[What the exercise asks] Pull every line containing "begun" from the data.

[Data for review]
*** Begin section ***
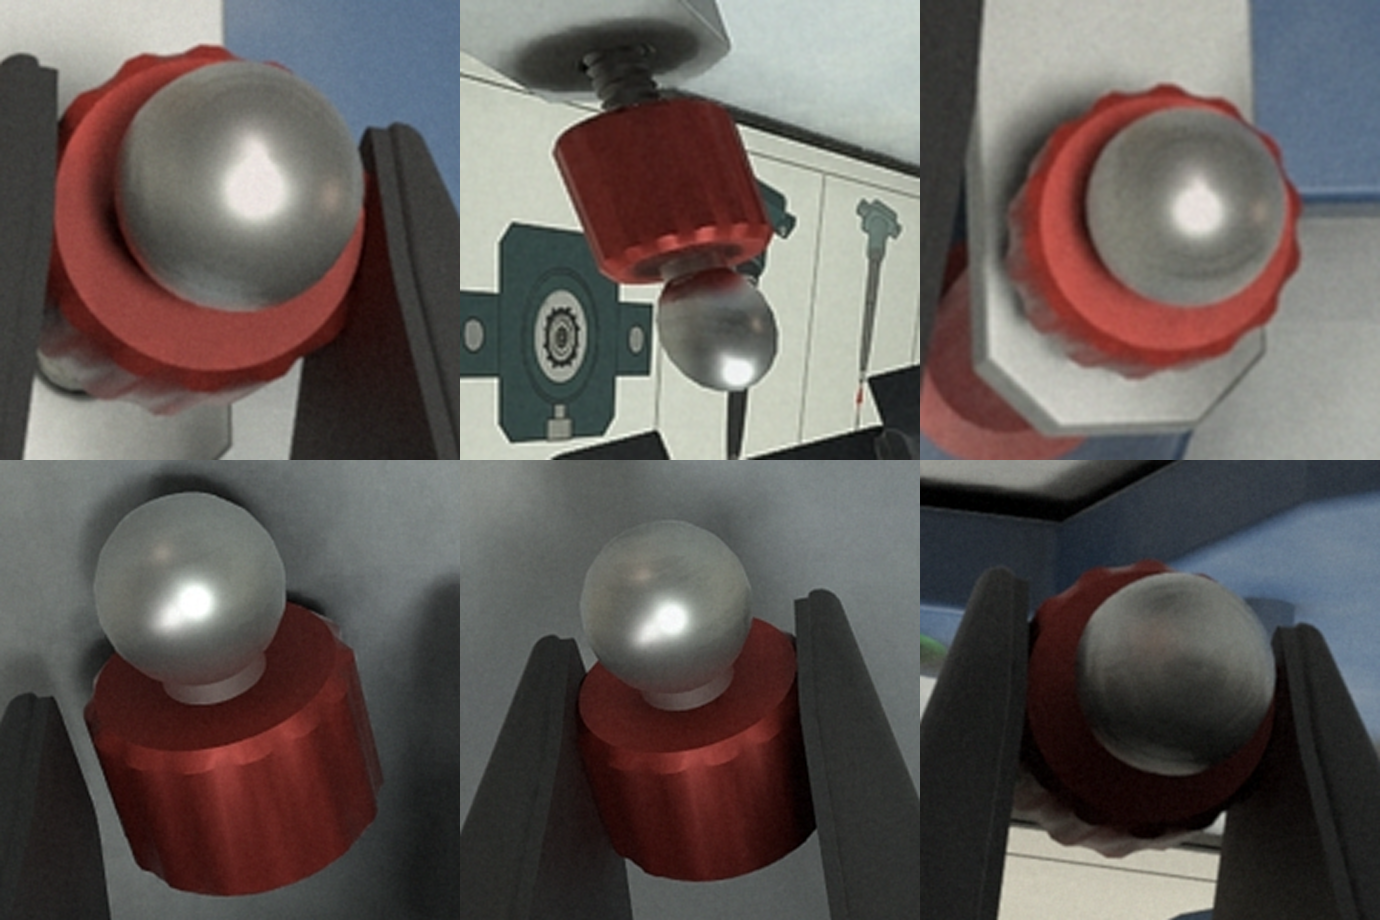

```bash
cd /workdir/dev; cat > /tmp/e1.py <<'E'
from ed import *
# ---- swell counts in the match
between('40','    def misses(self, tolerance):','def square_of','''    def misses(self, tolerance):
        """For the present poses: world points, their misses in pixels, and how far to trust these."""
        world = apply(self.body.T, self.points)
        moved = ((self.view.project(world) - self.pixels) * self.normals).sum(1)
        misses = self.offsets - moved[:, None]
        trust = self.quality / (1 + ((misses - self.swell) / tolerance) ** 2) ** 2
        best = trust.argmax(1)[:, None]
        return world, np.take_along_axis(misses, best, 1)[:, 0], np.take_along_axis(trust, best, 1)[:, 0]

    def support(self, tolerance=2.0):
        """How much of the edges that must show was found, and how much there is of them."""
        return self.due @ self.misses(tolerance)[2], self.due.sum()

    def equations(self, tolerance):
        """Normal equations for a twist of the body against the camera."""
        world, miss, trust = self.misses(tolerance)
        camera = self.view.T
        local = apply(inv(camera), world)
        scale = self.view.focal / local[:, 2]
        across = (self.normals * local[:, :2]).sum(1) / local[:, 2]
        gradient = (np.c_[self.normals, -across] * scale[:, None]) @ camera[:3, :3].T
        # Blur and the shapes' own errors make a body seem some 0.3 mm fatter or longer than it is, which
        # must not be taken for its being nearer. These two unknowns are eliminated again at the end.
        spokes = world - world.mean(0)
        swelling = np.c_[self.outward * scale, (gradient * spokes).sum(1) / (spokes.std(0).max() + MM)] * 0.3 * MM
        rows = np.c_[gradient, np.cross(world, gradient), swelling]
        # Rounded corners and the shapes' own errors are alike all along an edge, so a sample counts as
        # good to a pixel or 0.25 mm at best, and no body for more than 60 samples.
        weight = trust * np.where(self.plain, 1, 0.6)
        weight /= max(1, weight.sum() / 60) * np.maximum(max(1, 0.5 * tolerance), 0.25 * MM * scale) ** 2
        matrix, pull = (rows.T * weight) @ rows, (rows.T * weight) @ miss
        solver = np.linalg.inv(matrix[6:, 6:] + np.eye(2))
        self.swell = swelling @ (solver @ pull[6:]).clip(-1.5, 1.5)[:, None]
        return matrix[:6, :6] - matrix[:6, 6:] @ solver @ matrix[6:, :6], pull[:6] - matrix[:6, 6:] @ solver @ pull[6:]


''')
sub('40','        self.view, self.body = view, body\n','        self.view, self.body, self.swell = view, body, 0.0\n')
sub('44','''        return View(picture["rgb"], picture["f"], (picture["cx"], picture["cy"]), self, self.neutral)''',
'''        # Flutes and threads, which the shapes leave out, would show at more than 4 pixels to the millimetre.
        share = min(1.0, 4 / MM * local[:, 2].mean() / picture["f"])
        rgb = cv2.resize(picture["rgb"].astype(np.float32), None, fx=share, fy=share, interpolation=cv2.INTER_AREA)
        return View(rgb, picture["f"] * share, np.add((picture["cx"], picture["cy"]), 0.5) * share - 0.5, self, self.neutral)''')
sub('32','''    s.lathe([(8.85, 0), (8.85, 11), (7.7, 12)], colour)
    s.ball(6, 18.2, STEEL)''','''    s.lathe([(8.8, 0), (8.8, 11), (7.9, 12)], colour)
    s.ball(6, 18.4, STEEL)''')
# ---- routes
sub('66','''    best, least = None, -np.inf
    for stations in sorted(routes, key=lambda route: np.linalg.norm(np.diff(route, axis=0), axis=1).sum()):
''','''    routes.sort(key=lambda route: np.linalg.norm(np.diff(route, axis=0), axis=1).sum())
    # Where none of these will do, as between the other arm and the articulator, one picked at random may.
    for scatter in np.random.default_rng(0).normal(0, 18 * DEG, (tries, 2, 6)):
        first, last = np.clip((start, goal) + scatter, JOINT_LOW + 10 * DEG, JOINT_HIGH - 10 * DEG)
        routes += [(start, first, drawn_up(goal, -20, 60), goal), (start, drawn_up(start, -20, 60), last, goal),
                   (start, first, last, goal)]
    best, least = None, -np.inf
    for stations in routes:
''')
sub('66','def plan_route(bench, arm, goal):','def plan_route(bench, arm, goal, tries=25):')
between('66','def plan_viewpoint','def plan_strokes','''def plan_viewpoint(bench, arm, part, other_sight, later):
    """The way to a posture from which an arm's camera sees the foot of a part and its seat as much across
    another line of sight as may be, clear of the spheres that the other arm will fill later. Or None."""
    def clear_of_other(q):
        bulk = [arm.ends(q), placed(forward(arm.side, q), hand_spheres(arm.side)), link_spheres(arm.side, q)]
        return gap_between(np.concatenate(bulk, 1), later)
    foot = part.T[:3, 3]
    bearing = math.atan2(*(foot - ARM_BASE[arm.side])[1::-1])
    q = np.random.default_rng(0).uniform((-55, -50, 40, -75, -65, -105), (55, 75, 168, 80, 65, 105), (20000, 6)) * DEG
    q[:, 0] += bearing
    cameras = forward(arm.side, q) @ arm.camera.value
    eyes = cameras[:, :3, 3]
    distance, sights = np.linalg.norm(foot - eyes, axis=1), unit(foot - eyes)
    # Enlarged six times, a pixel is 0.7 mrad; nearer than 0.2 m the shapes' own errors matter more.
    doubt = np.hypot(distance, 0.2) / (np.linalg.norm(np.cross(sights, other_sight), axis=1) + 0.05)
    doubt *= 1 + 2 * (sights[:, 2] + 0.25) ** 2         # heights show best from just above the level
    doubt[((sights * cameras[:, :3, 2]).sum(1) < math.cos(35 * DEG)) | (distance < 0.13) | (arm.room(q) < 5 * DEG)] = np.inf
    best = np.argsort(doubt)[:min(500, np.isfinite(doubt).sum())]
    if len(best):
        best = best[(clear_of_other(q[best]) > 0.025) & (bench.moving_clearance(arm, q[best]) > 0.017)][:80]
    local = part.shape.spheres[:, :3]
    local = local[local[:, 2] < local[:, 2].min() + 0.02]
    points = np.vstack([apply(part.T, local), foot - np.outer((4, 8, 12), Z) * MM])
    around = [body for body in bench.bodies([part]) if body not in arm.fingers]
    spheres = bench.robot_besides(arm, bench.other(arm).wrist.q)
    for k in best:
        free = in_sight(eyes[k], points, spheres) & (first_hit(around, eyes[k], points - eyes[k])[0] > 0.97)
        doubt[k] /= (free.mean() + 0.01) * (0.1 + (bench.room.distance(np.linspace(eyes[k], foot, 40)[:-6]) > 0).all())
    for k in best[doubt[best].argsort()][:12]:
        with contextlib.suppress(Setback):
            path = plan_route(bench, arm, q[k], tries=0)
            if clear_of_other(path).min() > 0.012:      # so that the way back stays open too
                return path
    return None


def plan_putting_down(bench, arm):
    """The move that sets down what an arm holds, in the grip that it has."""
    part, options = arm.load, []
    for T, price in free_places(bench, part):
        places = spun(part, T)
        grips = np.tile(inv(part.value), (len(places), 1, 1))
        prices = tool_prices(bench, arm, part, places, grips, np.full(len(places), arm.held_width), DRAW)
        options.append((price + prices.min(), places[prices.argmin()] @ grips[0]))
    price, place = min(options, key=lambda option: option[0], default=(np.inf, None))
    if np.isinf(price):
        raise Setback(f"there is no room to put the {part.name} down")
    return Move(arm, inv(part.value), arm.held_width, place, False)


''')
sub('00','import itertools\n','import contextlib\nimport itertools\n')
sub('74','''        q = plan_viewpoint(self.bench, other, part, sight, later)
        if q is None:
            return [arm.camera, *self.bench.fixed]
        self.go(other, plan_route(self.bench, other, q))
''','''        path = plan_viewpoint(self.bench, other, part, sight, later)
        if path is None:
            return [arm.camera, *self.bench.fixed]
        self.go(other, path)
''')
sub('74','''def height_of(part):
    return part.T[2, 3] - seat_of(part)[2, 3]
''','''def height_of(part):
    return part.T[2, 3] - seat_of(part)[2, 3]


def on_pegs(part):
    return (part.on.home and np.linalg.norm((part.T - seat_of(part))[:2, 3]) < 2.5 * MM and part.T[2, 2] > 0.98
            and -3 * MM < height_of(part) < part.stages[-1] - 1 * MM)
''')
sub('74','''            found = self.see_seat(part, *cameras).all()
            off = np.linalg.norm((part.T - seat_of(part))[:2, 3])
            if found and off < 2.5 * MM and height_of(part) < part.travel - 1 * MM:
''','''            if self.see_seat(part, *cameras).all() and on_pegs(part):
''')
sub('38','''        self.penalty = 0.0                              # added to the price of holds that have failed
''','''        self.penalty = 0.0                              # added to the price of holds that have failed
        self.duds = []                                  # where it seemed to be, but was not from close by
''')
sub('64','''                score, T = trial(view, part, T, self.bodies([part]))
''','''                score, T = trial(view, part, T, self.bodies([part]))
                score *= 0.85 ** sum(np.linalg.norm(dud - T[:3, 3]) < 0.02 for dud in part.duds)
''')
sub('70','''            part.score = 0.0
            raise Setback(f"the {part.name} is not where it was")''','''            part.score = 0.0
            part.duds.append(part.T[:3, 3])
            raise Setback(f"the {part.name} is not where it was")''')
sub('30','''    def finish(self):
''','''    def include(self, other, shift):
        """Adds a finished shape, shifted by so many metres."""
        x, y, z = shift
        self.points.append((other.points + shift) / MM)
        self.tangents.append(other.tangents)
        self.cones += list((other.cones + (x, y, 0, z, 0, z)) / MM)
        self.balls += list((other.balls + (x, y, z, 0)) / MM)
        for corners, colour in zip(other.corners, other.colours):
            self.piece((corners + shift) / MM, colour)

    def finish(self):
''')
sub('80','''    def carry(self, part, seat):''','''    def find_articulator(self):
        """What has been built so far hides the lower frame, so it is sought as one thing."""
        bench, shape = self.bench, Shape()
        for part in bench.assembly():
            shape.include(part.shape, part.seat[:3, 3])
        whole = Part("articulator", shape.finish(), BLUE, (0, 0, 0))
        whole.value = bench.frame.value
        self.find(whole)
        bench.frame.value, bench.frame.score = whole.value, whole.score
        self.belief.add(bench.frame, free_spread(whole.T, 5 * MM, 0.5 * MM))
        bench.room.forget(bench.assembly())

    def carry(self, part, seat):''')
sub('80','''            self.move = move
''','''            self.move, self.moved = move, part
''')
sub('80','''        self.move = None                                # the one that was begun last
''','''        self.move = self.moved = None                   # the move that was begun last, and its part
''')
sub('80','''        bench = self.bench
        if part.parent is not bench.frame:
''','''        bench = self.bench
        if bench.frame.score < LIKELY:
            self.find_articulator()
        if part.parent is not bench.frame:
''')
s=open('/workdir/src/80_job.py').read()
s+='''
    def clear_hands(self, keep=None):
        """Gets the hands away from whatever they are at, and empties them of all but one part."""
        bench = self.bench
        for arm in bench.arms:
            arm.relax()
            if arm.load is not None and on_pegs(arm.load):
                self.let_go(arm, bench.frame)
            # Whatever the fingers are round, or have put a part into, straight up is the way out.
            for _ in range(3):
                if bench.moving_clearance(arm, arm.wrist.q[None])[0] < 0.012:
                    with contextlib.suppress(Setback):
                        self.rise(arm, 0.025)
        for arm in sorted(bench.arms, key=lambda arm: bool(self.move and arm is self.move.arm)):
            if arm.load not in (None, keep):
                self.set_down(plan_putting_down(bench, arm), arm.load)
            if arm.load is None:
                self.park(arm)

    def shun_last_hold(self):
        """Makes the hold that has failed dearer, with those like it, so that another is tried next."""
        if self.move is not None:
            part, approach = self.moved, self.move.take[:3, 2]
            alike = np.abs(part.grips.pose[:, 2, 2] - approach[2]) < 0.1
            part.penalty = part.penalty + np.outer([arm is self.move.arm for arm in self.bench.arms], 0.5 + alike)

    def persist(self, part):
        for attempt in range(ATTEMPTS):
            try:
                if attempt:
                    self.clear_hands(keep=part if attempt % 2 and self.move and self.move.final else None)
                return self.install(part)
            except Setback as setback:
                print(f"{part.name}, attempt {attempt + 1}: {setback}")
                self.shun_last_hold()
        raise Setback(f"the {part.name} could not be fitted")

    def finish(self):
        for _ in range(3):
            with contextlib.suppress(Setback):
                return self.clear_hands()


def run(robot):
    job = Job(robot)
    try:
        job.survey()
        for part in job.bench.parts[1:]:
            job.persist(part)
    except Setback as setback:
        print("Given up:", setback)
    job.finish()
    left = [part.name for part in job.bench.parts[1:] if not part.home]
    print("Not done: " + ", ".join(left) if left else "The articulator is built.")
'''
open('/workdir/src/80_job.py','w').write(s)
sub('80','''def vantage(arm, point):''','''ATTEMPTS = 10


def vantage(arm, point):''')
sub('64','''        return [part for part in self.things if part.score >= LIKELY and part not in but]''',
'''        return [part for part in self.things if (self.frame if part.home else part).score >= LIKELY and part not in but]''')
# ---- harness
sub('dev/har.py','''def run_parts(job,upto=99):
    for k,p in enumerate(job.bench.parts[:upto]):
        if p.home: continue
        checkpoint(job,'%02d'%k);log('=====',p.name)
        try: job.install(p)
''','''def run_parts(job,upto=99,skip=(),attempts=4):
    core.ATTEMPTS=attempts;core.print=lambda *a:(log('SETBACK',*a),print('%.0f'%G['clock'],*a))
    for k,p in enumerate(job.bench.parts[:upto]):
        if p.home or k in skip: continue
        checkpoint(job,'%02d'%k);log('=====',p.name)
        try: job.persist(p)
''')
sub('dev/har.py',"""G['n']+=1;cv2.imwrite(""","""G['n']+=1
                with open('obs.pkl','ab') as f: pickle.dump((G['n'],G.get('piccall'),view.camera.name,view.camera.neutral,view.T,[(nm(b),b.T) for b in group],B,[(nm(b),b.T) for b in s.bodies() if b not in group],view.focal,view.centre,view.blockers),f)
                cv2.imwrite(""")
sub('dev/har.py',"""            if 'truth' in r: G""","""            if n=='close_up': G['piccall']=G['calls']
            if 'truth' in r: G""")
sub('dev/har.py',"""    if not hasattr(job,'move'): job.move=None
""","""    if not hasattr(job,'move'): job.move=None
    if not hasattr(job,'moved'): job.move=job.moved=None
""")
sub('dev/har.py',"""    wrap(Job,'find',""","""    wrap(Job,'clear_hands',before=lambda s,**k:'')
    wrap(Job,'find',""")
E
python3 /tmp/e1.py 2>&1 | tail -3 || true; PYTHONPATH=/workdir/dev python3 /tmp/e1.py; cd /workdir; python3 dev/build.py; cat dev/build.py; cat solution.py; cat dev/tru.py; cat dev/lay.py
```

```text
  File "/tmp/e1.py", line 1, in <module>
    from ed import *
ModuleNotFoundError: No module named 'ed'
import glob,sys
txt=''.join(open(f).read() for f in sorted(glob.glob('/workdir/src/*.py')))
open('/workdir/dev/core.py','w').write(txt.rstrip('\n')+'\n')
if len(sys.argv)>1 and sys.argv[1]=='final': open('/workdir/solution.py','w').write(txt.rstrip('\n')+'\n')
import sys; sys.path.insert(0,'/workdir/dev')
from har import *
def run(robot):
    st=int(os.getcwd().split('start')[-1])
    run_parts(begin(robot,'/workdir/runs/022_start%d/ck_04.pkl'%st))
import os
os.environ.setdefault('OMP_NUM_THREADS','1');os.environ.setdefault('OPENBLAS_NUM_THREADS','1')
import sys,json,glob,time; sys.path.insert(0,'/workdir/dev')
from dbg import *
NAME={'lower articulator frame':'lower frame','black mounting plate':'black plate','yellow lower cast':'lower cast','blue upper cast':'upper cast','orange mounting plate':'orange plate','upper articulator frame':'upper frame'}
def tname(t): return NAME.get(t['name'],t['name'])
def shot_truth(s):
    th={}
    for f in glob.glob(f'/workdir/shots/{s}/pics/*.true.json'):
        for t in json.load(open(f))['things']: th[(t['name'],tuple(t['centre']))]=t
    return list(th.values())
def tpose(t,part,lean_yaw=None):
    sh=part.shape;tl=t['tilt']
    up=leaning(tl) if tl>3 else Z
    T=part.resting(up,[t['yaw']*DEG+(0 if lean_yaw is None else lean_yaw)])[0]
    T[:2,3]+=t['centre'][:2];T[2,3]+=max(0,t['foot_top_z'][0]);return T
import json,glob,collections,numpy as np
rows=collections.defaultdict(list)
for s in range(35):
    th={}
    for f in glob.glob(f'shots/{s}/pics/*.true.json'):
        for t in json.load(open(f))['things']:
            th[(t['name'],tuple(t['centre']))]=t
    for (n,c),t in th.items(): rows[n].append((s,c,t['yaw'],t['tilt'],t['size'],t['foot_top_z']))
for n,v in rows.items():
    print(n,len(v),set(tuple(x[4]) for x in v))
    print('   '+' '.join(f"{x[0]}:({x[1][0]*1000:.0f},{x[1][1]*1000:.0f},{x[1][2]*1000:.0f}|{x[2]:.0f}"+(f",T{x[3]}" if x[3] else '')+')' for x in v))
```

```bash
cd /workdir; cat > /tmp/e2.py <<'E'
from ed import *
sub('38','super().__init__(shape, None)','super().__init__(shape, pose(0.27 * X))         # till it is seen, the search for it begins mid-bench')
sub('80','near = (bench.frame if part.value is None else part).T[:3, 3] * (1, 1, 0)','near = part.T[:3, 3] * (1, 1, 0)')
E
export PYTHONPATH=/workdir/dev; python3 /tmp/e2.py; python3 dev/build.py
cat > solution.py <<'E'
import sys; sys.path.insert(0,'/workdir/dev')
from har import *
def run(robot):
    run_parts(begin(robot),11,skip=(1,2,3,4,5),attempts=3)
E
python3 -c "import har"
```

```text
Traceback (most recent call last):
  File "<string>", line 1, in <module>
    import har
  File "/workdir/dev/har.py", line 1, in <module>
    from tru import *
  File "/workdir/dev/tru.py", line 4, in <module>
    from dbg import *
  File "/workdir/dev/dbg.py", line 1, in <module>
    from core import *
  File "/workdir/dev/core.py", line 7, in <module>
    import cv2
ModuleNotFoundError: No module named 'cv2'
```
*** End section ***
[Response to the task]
sub('80','''        self.move = None                                # the one that was begun last
''','''        self.move = self.moved = None                   # the move that was begun last, and its part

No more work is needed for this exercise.